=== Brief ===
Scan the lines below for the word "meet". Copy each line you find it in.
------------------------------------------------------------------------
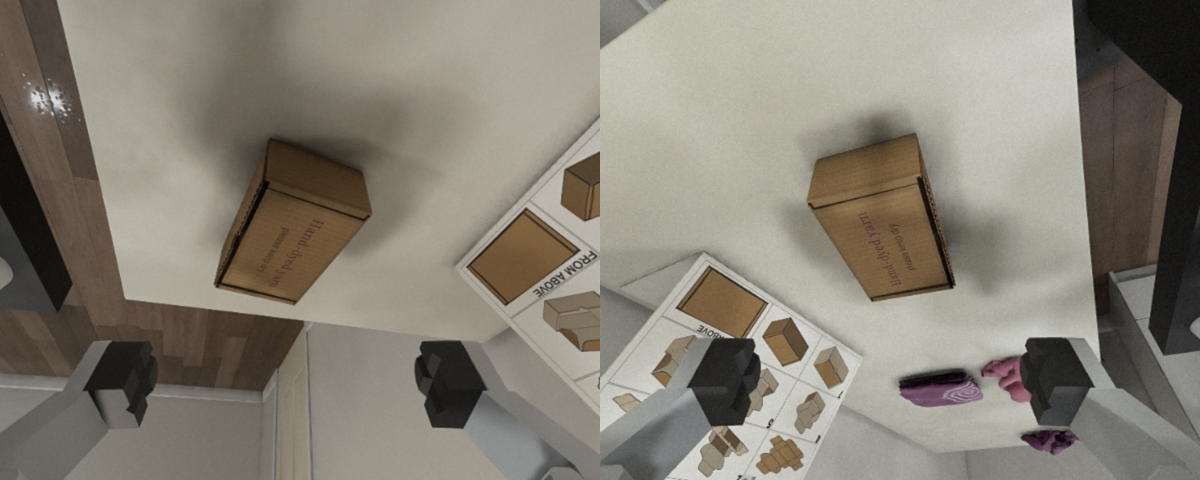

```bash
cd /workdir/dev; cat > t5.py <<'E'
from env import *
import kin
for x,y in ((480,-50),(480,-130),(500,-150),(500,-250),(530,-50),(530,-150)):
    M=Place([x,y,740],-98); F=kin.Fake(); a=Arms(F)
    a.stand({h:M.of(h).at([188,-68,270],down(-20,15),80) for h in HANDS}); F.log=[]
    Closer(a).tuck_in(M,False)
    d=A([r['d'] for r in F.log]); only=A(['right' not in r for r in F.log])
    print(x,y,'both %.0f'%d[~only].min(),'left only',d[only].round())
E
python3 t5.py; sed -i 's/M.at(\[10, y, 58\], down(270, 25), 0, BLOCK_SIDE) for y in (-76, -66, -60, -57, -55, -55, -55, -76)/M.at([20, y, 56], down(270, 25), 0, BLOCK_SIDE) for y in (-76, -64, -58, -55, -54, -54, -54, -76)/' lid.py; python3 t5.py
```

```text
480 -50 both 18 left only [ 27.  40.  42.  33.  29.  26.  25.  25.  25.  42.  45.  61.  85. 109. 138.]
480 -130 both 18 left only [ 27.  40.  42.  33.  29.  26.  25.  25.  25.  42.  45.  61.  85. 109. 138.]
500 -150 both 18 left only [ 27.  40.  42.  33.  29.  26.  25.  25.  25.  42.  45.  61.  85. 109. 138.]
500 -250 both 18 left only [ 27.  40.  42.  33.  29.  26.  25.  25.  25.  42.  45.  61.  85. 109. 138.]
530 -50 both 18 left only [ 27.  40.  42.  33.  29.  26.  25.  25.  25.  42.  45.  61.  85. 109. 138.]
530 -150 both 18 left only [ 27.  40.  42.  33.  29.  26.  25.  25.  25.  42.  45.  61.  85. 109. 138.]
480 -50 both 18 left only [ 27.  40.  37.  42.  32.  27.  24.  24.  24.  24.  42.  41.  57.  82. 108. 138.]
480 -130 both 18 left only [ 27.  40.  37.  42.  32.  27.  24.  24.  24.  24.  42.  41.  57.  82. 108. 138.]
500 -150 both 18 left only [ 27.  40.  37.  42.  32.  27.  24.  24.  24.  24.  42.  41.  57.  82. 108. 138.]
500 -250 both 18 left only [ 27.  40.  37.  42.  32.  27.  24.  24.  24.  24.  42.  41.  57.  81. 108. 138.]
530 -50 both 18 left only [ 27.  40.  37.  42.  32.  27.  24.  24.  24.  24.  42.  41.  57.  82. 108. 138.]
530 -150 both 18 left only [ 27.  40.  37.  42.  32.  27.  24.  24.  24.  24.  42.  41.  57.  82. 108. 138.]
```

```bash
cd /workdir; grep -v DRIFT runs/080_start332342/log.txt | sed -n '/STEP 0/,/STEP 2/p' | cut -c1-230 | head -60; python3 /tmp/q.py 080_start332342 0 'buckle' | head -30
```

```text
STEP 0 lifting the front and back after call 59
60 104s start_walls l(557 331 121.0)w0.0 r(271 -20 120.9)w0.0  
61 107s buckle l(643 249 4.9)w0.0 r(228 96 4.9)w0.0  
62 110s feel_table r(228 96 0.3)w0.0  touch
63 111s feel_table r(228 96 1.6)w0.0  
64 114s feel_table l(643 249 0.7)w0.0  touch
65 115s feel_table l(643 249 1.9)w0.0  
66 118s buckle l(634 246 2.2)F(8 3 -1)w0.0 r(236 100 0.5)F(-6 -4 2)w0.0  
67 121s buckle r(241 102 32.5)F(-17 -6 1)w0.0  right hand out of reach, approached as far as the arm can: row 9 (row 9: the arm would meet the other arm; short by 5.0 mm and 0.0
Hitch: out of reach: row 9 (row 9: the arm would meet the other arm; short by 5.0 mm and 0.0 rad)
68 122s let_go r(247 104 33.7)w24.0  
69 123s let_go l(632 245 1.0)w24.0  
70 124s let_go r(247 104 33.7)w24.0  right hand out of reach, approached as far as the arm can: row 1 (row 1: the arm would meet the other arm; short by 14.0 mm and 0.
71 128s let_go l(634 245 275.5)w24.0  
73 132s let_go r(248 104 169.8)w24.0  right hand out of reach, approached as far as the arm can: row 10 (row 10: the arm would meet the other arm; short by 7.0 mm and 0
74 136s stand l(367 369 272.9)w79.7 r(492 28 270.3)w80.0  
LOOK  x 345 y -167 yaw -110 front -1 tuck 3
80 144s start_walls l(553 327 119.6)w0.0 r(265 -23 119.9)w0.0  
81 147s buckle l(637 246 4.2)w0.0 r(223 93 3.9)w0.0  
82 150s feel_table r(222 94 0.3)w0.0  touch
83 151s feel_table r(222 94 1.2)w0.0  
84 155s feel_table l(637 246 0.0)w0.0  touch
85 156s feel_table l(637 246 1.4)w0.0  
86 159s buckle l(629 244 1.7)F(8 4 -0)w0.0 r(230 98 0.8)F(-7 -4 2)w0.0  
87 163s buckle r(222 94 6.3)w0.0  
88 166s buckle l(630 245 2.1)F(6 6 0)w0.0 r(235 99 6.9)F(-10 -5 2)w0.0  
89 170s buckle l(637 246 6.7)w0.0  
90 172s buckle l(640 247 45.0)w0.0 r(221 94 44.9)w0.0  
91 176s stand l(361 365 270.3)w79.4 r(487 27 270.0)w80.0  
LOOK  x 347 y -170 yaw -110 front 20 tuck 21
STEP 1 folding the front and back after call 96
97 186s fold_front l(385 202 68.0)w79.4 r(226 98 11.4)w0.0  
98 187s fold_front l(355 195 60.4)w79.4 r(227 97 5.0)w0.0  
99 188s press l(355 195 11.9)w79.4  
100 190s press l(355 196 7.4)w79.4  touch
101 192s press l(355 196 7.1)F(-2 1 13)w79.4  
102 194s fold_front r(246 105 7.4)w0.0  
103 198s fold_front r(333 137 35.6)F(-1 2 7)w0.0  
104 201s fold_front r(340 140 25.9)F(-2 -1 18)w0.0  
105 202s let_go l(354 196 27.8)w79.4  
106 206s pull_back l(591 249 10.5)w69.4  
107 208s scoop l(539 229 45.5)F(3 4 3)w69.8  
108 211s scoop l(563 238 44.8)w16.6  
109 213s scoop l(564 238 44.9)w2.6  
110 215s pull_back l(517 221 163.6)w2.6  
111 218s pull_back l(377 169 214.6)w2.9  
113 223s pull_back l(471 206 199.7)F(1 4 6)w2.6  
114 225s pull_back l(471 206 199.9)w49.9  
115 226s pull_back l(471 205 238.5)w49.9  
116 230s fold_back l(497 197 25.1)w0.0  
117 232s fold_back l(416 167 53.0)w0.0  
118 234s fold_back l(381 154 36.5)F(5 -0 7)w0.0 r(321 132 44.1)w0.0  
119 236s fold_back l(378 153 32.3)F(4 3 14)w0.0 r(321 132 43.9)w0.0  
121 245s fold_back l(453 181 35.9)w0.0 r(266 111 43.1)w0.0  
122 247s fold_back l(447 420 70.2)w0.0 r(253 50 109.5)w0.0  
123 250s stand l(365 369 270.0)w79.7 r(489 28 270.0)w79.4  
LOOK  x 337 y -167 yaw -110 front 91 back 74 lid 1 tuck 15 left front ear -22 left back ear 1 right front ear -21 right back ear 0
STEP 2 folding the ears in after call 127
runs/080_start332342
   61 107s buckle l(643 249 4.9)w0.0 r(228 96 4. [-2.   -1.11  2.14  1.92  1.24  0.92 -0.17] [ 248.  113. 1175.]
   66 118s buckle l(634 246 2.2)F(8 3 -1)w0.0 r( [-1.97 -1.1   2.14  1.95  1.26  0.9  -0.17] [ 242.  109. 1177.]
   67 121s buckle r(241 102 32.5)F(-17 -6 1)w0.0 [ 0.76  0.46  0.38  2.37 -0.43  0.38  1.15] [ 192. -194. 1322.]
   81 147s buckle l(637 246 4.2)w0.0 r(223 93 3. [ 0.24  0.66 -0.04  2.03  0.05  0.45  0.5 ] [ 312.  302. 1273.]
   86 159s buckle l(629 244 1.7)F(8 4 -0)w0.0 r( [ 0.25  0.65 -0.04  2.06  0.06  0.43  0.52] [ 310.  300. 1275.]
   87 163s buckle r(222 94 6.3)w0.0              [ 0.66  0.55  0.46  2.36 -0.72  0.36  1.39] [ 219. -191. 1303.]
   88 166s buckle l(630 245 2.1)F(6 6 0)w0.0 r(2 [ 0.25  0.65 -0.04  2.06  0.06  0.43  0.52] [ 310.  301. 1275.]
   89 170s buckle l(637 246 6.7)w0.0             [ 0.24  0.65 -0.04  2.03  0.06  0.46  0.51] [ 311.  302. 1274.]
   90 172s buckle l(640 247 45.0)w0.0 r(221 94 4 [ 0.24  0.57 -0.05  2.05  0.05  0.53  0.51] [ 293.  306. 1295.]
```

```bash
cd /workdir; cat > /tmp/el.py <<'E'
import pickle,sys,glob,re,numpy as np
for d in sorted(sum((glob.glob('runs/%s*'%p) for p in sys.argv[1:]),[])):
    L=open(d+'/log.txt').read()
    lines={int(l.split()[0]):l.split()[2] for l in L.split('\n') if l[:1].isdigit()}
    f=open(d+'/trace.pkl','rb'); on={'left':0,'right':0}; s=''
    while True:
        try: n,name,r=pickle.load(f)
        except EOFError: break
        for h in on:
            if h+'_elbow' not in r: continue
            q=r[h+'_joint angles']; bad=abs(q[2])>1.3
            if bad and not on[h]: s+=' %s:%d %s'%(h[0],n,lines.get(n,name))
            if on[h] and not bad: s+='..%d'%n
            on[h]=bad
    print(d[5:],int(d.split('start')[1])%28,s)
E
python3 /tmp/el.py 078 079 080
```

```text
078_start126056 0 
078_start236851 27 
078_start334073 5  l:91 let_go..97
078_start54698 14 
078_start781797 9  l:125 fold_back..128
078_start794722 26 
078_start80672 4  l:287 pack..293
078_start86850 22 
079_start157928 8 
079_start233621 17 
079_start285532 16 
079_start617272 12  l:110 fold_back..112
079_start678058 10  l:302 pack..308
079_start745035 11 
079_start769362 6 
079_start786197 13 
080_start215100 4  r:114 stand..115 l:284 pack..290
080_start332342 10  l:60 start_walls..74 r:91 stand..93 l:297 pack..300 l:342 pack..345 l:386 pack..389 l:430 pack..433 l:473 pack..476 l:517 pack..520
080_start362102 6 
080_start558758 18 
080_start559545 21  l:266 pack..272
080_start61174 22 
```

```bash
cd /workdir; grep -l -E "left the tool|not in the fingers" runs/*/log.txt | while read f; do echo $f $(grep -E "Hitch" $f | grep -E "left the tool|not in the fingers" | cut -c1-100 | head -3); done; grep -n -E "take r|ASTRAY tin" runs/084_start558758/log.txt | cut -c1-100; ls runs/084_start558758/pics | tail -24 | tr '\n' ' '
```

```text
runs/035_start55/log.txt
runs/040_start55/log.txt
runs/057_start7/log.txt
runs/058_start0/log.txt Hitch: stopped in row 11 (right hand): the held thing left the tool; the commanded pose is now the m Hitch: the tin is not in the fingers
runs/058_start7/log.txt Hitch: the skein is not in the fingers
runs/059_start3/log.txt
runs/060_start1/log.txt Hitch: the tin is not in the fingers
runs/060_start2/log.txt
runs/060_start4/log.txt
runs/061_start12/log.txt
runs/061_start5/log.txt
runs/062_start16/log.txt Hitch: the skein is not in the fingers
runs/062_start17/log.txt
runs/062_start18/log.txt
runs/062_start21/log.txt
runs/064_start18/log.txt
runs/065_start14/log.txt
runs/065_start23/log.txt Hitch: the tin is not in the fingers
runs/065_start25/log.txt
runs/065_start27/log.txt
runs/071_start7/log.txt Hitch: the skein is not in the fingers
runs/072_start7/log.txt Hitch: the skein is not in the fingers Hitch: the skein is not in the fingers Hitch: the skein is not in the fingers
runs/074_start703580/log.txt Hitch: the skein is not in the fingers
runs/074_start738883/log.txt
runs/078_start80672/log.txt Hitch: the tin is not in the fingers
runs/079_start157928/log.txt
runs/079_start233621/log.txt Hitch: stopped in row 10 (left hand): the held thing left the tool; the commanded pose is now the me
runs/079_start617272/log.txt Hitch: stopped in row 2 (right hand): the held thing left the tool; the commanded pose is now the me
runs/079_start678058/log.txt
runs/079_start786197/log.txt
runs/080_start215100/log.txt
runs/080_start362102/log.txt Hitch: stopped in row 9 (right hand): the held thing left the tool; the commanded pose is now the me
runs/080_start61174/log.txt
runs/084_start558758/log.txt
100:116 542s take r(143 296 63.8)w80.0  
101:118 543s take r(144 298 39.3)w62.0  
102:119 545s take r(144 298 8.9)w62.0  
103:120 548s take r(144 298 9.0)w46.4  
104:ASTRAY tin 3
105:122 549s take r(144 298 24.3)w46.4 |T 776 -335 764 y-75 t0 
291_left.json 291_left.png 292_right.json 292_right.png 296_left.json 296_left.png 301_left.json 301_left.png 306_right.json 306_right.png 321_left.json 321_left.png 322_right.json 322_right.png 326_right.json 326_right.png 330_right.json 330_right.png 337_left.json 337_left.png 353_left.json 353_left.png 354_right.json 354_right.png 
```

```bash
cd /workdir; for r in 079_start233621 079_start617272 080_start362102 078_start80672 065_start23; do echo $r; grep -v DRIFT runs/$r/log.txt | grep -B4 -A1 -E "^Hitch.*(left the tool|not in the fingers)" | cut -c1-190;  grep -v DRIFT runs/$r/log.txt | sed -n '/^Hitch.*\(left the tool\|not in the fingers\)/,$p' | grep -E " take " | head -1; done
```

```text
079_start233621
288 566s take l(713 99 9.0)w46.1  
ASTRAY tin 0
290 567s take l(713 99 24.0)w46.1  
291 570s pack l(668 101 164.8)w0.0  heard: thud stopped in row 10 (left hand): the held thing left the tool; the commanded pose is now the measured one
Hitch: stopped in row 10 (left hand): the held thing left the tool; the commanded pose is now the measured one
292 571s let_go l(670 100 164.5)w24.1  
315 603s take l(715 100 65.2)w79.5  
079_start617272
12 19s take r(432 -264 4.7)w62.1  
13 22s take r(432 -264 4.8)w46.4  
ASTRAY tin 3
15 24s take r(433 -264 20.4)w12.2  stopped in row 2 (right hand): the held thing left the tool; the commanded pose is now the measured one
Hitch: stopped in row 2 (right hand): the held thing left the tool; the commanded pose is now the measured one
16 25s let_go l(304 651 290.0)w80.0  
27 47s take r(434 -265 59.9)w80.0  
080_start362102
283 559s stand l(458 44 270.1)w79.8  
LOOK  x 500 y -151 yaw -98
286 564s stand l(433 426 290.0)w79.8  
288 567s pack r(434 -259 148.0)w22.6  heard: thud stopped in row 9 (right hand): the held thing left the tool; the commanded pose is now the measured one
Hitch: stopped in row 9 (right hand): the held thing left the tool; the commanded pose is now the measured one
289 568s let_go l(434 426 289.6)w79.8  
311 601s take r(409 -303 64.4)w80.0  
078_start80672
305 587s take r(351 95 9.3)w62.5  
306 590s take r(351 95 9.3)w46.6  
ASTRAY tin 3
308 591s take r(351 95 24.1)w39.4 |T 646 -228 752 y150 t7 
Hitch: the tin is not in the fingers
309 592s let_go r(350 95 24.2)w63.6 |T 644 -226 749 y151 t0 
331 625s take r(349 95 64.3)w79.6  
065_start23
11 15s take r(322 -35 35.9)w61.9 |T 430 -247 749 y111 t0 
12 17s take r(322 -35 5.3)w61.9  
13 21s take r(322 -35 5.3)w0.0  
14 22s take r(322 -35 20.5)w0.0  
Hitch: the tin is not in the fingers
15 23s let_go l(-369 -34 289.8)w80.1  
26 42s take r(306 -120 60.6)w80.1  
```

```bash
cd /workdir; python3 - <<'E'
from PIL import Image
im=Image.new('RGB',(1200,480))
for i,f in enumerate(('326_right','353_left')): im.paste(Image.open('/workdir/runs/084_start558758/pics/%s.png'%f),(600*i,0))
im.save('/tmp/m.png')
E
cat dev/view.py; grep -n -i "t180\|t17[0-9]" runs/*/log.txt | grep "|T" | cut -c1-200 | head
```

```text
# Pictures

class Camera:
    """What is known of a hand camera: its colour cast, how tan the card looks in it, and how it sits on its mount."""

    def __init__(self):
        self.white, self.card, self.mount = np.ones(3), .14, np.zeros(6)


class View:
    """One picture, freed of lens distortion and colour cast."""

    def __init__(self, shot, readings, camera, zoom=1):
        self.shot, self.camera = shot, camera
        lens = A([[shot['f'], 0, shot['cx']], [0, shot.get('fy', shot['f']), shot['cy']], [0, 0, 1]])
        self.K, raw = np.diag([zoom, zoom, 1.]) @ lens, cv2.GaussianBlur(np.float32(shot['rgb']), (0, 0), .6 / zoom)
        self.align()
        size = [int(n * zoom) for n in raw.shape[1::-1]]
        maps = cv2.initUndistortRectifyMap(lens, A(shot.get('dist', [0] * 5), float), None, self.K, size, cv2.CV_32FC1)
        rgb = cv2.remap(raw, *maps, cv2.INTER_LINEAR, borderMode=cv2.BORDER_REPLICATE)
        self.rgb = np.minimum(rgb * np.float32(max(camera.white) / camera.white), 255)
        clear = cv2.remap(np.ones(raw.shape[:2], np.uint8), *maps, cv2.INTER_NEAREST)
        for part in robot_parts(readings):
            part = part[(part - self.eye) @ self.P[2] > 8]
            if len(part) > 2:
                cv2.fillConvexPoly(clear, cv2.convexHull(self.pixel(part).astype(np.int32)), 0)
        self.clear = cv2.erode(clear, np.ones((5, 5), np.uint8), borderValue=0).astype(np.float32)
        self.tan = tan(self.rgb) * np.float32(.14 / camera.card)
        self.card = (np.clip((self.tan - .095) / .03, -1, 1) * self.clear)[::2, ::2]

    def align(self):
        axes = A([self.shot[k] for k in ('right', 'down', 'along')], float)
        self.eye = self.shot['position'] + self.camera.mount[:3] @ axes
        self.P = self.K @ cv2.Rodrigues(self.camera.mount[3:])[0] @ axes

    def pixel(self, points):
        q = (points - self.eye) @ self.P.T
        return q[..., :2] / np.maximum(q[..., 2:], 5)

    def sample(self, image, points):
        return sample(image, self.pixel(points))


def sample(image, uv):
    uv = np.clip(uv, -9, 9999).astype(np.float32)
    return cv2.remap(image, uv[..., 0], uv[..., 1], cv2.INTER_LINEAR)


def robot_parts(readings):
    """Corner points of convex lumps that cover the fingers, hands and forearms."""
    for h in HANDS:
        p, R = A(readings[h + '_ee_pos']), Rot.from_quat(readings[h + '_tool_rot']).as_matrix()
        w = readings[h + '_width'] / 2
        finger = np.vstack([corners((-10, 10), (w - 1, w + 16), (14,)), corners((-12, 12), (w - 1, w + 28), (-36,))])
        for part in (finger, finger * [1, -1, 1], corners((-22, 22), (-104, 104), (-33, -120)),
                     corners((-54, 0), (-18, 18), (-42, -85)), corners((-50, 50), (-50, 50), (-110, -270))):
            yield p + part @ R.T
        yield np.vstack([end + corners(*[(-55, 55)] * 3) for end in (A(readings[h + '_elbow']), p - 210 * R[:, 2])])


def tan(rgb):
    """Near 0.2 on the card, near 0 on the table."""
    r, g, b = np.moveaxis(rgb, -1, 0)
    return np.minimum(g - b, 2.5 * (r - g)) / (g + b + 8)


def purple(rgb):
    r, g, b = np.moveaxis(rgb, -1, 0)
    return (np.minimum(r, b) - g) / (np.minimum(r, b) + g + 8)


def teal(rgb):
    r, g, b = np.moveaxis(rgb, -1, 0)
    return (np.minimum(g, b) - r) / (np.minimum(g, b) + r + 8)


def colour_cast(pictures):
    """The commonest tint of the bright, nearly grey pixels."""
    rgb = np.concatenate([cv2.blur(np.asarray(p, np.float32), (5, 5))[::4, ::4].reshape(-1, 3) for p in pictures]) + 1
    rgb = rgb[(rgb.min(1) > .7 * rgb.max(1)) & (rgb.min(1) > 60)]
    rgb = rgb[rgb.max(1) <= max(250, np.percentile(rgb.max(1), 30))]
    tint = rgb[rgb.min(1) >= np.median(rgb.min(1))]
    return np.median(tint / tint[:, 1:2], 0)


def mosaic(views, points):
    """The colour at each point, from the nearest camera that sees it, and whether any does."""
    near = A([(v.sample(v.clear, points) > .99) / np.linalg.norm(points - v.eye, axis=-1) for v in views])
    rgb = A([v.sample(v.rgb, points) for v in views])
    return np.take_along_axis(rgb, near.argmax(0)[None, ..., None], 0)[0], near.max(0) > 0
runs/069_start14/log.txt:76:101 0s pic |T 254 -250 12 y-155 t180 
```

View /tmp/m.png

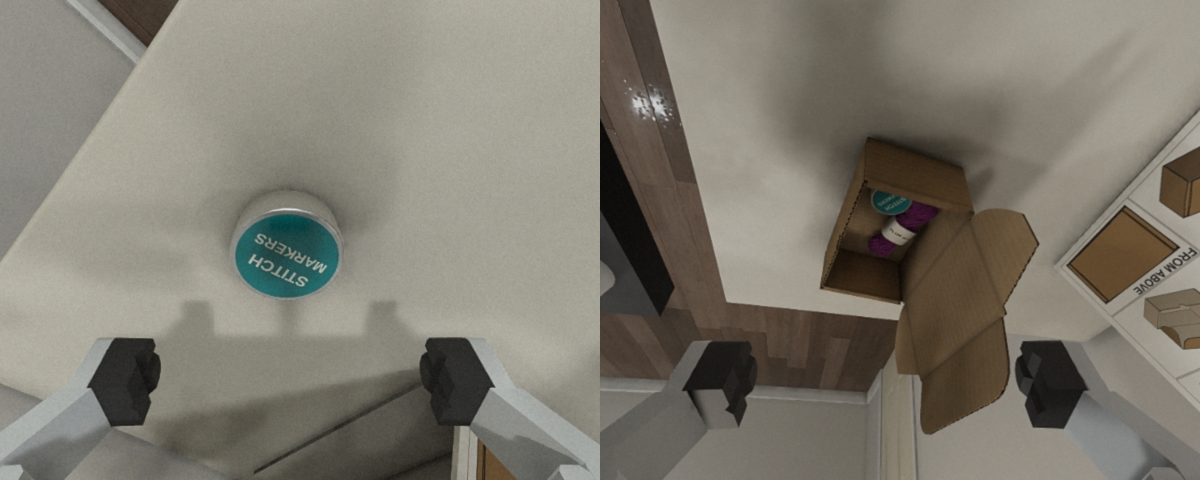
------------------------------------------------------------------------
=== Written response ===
67 121s buckle r(241 102 32.5)F(-17 -6 1)w0.0  right hand out of reach, approached as far as the arm can: row 9 (row 9: the arm would meet the other arm; short by 5.0 mm and 0.0
Hitch: out of reach: row 9 (row 9: the arm would meet the other arm; short by 5.0 mm and 0.0 rad)
70 124s let_go r(247 104 33.7)w24.0  right hand out of reach, approached as far as the arm can: row 1 (row 1: the arm would meet the other arm; short by 14.0 mm and 0.
73 132s let_go r(248 104 169.8)w24.0  right hand out of reach, approached as far as the arm can: row 10 (row 10: the arm would meet the other arm; short by 7.0 mm and 0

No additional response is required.